15th President of the Territorial Council of Saint Pierre and Miquelon
- Incumbent
- Assumed office 13 October 2020
- President: Emmanuel Macron
- Prefect: Bruno André (acting) Christian Pouget Thierry Devimeux
- Preceded by: Stéphane Lenormand

Personal details
- Born: Bernard Briand 1 January 1974 (age 52) Saint-Pierre
- Party: Archipelago Tomorrow

= Bernard Briand =

French politician

Bernard Briand (/fr/; born 1974) is a French politician from Archipelago Tomorrow. He has been President of the Territorial Council of Saint-Pierre-et-Miquelon since 13 October 2020.

== Early life and career ==
He is a physical education and sports (EPS) teacher and a youth and sports advisor.

== Political career ==
Vice-president of Archipelago Tomorrow, Bernard Briand was a candidate in the 2008 French municipal elections in Saint-Pierre, where he won 21.55% of the votes cast. He remained in opposition on the municipal council until 2015.

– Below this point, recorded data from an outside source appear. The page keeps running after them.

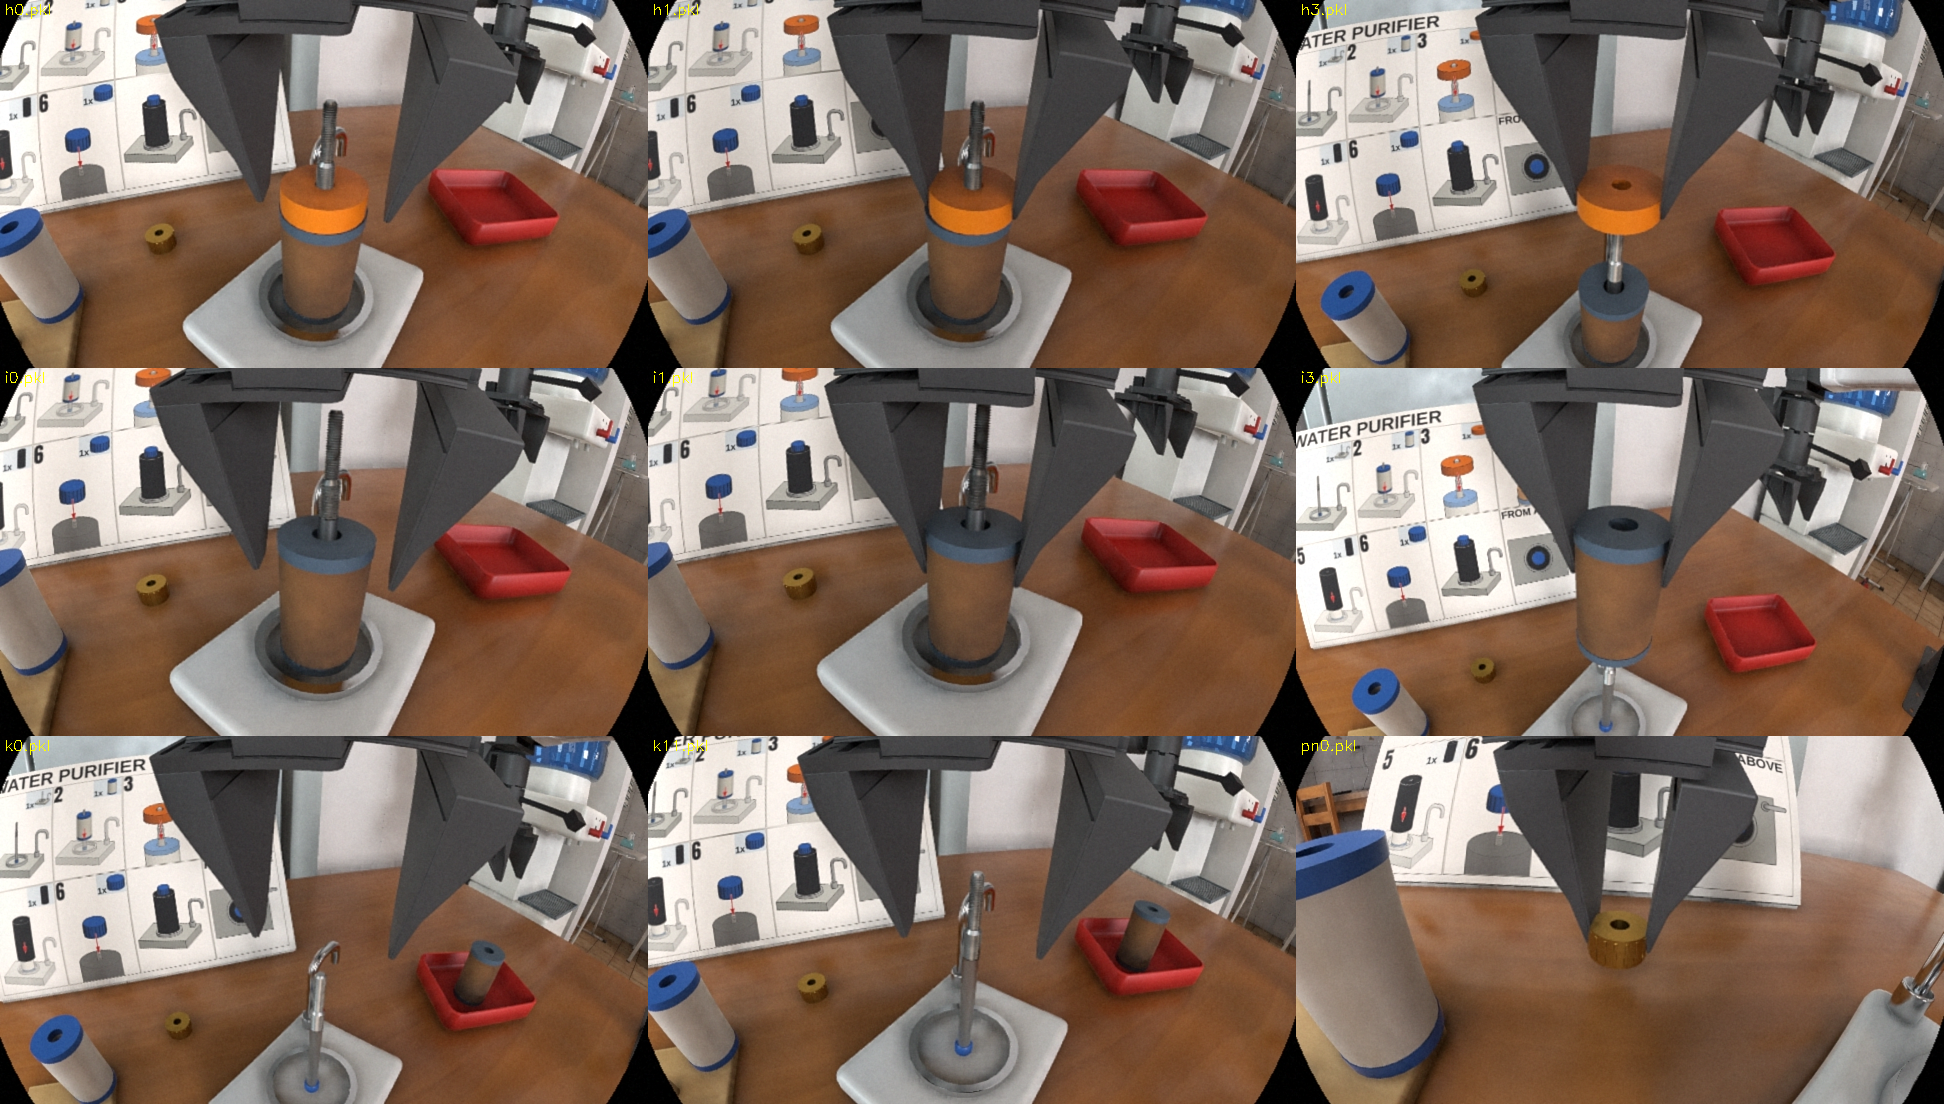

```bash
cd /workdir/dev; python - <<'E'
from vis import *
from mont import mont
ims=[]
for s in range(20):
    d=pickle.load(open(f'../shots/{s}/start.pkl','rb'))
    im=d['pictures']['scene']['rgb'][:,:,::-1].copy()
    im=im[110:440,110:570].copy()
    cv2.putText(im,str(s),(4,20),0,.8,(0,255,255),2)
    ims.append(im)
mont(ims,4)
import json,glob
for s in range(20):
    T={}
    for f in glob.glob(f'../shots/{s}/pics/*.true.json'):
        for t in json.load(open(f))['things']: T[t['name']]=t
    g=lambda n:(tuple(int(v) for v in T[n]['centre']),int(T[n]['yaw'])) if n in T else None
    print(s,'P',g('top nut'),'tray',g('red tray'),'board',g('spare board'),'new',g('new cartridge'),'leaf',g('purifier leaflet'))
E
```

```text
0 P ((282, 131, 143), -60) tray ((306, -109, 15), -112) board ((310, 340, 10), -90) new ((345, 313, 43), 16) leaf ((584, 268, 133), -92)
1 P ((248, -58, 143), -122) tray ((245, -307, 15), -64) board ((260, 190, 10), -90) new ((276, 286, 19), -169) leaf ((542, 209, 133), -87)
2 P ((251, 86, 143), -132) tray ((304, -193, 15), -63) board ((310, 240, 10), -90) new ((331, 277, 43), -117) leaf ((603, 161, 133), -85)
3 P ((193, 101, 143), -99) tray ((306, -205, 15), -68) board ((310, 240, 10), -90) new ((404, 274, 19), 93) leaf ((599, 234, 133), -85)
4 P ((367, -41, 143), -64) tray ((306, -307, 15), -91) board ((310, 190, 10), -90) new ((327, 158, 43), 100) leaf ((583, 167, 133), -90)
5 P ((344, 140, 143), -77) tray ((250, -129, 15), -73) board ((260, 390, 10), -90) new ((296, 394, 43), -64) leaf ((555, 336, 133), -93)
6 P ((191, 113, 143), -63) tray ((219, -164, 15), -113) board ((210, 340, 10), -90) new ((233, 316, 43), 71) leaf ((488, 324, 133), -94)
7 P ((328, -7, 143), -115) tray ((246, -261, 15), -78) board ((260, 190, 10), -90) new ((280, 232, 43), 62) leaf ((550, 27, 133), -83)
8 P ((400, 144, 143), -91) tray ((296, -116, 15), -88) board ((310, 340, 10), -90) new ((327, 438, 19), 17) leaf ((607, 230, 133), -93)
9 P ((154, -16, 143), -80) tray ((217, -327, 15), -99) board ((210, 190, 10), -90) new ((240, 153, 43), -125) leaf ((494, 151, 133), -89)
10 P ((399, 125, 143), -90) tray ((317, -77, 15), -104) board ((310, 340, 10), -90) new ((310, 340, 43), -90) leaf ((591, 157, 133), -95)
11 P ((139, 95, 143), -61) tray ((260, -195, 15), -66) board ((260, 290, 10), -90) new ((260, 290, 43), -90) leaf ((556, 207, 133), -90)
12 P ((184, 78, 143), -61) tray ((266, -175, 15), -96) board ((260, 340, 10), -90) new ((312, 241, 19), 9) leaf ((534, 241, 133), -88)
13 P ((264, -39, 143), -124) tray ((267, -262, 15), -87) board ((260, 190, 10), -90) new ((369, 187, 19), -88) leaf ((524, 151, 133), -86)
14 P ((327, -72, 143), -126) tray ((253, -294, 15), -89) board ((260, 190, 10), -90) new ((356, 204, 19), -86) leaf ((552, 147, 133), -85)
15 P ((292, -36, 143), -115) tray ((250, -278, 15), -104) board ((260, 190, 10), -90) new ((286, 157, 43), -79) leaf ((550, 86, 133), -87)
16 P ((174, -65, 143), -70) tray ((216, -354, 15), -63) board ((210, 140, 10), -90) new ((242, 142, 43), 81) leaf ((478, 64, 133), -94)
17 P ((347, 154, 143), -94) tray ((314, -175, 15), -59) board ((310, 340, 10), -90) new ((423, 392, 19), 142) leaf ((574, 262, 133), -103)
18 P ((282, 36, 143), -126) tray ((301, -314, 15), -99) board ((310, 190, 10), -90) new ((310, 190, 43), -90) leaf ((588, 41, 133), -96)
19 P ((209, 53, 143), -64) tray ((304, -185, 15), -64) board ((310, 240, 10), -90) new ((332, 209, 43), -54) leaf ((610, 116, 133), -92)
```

He was elected President of the Territorial Council of Saint Pierre and Miquelon on October 13, 2020, following the resignation of Stéphane Lenormand for personal reasons. His right-wing list retained the majority with 51% of the vote in the 2022 elections, enabling him to be re-elected president of the territorial council on April 1, 2022.